Fairly simple Q, will add illustrations if necessary when I have access to proper computer. Can I vault the building I am jumping up on? Basically, by measuring *through* the building and just vaulting almost all the parts that are inconvenient I can gain a lot of height and distance. On the ither hand, by having to measure around it, Jumping will keep being significantly less mobile than Climbing (roughly equal to 1.2 version of climbing) - but that begs the question of how we determine what is the building and what is a parapet (again, presuming that the surface you intend to land on can not be vaulted/measured through)
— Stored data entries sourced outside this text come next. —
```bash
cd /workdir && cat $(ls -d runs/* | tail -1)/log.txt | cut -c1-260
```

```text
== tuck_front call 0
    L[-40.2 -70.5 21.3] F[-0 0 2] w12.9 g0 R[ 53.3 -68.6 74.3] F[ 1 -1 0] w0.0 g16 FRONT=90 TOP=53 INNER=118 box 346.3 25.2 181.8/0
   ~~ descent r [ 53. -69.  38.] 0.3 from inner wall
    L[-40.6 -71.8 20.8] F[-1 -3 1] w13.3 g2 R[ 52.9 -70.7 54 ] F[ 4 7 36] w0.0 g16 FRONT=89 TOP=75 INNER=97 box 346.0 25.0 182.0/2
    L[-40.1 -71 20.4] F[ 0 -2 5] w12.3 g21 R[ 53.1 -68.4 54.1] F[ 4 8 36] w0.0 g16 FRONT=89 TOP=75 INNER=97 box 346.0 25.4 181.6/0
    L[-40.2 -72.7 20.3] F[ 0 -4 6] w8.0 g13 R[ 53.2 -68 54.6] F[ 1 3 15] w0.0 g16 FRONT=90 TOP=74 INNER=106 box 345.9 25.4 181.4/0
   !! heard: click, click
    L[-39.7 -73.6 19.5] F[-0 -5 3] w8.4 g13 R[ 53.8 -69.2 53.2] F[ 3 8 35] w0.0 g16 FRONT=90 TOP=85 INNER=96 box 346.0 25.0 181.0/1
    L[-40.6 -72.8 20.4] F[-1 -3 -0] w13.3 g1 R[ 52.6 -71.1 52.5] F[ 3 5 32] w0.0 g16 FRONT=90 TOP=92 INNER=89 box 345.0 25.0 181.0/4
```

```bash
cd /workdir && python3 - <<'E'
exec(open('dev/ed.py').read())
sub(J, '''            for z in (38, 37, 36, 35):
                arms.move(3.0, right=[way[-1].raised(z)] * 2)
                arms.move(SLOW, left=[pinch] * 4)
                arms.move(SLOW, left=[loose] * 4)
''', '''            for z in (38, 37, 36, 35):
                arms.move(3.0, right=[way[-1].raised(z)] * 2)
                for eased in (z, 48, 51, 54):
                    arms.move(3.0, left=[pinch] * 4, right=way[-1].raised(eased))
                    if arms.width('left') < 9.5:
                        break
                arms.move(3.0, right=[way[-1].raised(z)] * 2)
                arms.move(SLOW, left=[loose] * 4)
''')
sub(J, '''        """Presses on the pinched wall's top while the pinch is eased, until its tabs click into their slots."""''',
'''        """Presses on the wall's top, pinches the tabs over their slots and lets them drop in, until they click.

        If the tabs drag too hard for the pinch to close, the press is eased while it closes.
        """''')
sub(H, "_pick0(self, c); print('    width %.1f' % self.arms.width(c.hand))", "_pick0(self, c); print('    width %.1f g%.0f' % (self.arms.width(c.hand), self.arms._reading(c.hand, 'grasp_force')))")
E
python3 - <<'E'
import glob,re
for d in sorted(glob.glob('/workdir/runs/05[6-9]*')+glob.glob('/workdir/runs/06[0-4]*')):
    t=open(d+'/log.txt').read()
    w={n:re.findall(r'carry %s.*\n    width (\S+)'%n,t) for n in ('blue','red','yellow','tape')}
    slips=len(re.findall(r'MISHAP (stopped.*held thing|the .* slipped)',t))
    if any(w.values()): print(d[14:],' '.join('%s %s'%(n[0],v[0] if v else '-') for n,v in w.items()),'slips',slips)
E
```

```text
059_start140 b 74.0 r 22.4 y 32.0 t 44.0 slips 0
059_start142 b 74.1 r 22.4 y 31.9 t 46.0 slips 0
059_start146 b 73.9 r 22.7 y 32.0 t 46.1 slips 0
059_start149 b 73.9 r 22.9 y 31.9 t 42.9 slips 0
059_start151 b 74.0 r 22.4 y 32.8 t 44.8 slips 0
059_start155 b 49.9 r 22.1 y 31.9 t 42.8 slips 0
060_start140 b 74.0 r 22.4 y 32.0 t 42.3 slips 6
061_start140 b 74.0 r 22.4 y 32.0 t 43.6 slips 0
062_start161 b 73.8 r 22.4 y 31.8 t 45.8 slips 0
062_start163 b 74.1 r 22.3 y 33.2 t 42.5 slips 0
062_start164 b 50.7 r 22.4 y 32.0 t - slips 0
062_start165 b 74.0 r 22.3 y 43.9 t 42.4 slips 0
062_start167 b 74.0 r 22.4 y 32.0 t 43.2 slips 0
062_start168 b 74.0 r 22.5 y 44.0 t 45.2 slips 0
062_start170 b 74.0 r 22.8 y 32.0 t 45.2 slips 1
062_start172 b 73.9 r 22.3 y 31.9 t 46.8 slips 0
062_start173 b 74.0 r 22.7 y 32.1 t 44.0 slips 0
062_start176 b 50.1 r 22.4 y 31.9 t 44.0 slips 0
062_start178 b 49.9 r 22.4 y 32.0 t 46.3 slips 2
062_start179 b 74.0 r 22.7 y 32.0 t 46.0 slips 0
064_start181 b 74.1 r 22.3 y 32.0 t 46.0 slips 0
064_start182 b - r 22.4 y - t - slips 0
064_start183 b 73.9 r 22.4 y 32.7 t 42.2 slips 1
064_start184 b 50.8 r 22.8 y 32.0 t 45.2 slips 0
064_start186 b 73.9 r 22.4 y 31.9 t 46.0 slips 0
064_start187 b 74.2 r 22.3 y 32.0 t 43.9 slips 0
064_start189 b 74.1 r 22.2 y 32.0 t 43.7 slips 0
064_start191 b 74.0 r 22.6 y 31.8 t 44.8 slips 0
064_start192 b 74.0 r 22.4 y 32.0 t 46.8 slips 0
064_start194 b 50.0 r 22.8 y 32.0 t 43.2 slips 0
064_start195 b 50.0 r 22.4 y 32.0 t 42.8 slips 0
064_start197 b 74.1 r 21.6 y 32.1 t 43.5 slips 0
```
I see an illustration is required. Is the green-ish path legal or would this unit have to take the much worse purplish path? Yes, I'm aware the green path is also a lot shorter than the purplish one
Why is this even a question? You cannot walk through terrain in any other case except where it is clearly spelled out in the rules?
Green line is the path you measure, the silhouette's position that the opponent can interact with is following the building's black outlining.
You can vault the railing/parapet on top of the building whilst following the green path in the figure below. But your suggested dark green path is illegal.
That's because the FAQ is using a fairly low building where the benefit of vaulting the building itself is next to zero. I'm intentionally using a much taller building and a unit that's standing right up against it for the simple reason that it is both very realistic and that it makes it obvious that there's major advantages and disadvantages depending on interpretation of what a vault while jumping is. Why is it illegal?
Note how Tristan painted a silhouette's position that's an estimated 3 silhouettes above the ground? That silhouette is in a position that is normally not allowed to be vaulted in. The FAQ gives no strict indication for how we are to treat what an obstacle is. We know from vaulting that the object you are standing on can be vaulted on if it has a complex shape. Why would this be different when vaulting so that it is only parapets that you are able to vault over? Also, given that on the assumption that the obstacle's position is intended to be measured from the surface you are vaulting to/from, then the rules are missing indications that we are meant to teleport the silhouette past the position that Tristan drew it in. Below is a different situation. The obstacle is 4.5" tall which means that the red Lizard TAG can't jump over it - unless there's some form of vaulting involved. Do you think that the Lizard can jump and vault over parts of that billboard?
@Mahtamori is 100% correct. If you want to make a ruling, take any legal normal non-jump vault move and try to perform it using jump (you are allowed to jump sideways). Either it’s possible or there are some special restrictions for jump vaulting.
From the rule text and designers notes it's clear the intent is for you to ignore the parapet and/or obstacles on the edge of the roof like aircon units or railings, not half the building you're jumping on to. This is stretching the rule so far I can see daylight through it.
Then the faq should say that vaulting while jumping is prohibited unless the trooper is vaulting over parapets. Super easy to fix if that’s the case. I for one welcome our new parkour TAG overlords.
The non-parapet obstacles in both the examples given are larger than the Silhouette of the Jumper so can't be vaulted. Cripes, this is giving me flashbacks to the "a circular wall will give cover from any direction" argument. Sadly as TAGs move to plastic we'll lose access to the #1 solution to these inane arguments.
It is primarily an issue of the FAQ showing the absolutely simplest situation you could possibly want to jump in. It gives very little, if any, information. Including how we are meant to place the silhouette on this path, which is quite often very decisive As for stretching it, I honestly do not agree. If a fence is 66mm tall, a Lizard can vault over it with a simple movement, if the fence is 68mm tall then it seems strange that this should not be the same if the Lizard declares a Jump and gets its booty off the ground, no? Doing the same to the edge of a building is the same situation, but further up over the ground. (A Lizard jumping clean over a 68mm would require a rules interpretation where you can string several very angular bends of perfectly straight lines together. Assuming that the silhouette/mini is traced along the line of movement and that the line measured isn't purely for the sake of measuring with no heed given to the physical practicality of holding the miniature in that spot)
If its 68mm tall you can't vault it, whether moving normally or jumping, because it's bigger than the Silhouette, I don't find that strange. Silhouette height is the cutoff of what can and can't be vaulted. No stranger than grenades that always throw their fragmentation 60mm or rifles whose bullets evaporate after 48".
Silhouette height compared to what? You've clearly made the assumption that it is compared to the ground that the unit is not traversing on. Is that assumption solidly supported by the information in the FAQ, though?
You yourself said the fence was 68mm tall, that's how I determined that it was taller than the Silhouette.
Interesting. You're saying that it is the absolute height of the object that determines if the object can be vaulted and not the amount by which your silhouette is displaced. In other words, a 3" tall building can never be vaulted up (or down) on regardless of circumstances.